Effect of substrate metallization on mechanical properties of Sn–3.5Ag BGA solder joints with multiple reflows

Abstract

The microstructural evolutions and shear properties of the Sn–3.5Ag (in wt%) BGA solder joints were investigated in terms of the effects of various substrate metallization methods with multiple reflows. A continuous scallop-shaped Cu 6Sn 5 intermetallic compound (IMC) layer was formed at the solder/Cu interface, whereas a reaction layer between the solder and electrolytic Ni/Au substrate was analyzed to be a continuous Ni 3Sn 4 IMC layer. The thickness of the IMC layers increased with the number of reflows.
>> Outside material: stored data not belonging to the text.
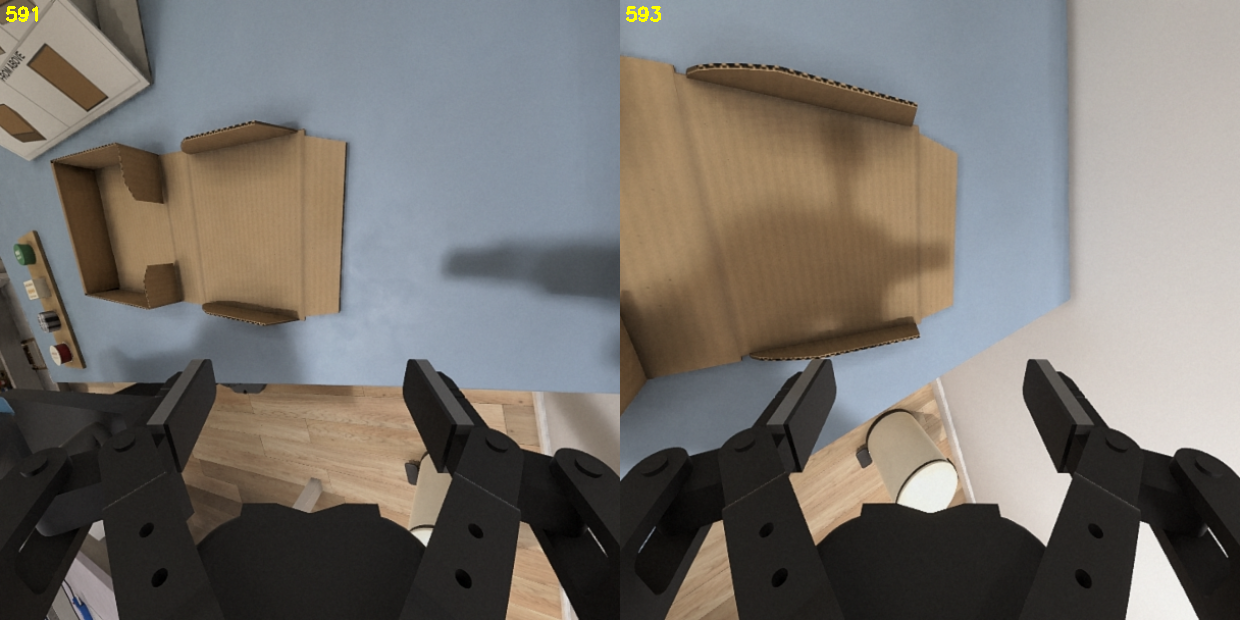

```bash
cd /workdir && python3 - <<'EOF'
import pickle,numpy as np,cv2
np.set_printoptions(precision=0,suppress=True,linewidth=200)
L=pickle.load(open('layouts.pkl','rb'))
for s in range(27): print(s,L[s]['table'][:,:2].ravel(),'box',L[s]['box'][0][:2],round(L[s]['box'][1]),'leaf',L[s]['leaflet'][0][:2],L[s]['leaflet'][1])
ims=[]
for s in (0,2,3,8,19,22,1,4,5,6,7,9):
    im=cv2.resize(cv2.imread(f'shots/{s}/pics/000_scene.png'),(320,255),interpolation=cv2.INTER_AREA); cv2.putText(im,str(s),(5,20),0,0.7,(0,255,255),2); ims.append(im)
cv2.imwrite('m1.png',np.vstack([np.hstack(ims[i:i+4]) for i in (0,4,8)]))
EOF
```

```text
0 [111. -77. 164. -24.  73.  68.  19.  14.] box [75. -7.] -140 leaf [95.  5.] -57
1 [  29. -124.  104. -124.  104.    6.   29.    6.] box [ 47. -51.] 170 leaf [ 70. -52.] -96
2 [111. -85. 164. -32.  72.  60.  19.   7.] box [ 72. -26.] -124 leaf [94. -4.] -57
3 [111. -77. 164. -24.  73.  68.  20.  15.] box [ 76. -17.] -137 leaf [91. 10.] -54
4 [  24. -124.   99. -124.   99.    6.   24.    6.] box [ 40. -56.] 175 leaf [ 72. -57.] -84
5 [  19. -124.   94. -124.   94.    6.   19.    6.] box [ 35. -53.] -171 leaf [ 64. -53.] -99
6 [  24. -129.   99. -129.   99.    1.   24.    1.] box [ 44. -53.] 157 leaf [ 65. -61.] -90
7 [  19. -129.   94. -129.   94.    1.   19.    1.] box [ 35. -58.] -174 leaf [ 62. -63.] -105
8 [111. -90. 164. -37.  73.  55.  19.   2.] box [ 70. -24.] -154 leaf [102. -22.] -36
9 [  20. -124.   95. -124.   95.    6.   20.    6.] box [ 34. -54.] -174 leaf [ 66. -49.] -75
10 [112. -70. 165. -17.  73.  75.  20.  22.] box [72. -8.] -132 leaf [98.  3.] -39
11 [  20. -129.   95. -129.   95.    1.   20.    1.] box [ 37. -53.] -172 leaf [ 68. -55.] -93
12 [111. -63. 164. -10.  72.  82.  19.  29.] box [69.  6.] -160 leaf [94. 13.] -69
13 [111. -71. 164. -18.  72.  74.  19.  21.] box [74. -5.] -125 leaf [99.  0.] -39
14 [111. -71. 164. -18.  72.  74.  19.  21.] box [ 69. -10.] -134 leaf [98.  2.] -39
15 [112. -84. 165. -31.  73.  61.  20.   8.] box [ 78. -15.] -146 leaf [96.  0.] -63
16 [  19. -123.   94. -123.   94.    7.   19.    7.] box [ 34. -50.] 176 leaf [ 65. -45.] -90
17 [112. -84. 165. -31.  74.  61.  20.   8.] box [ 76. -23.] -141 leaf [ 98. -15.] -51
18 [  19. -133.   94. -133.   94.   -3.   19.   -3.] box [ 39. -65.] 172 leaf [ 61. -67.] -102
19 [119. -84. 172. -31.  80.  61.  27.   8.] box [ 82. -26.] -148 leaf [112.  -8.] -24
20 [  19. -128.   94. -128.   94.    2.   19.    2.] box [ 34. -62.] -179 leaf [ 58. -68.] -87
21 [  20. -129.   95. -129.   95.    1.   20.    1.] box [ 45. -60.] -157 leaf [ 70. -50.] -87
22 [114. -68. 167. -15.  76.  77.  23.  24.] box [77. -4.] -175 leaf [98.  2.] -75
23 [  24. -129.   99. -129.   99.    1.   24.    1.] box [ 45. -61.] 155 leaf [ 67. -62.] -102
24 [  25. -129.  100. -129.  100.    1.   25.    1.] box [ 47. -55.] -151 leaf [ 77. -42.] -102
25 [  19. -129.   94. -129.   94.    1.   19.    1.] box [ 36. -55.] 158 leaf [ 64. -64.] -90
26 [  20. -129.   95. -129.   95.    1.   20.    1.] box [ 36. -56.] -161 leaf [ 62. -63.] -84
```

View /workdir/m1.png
The reaction products between the solder and electroless Ni/immersion Au (ENIG) substrate were three distinctive layers consisting of Ni 3Sn 4, Ni–Sn–P and Ni 3P. The spalling of the Ni 3Sn 4 IMC and the growth of Ni–Sn–P and Ni 3P layers were observed with the number of reflows. The shear properties of the Sn–3.5Ag/Cu solder joints were nearly consistent with the multiple reflows. The electrolytic Ni/Au substrate provided the excellent mechanical properties of the Sn–3.5Ag BGA solder joints. The shear properties of the Sn–3.5Ag/ENIG solder joints significantly decreased with the multiple reflows.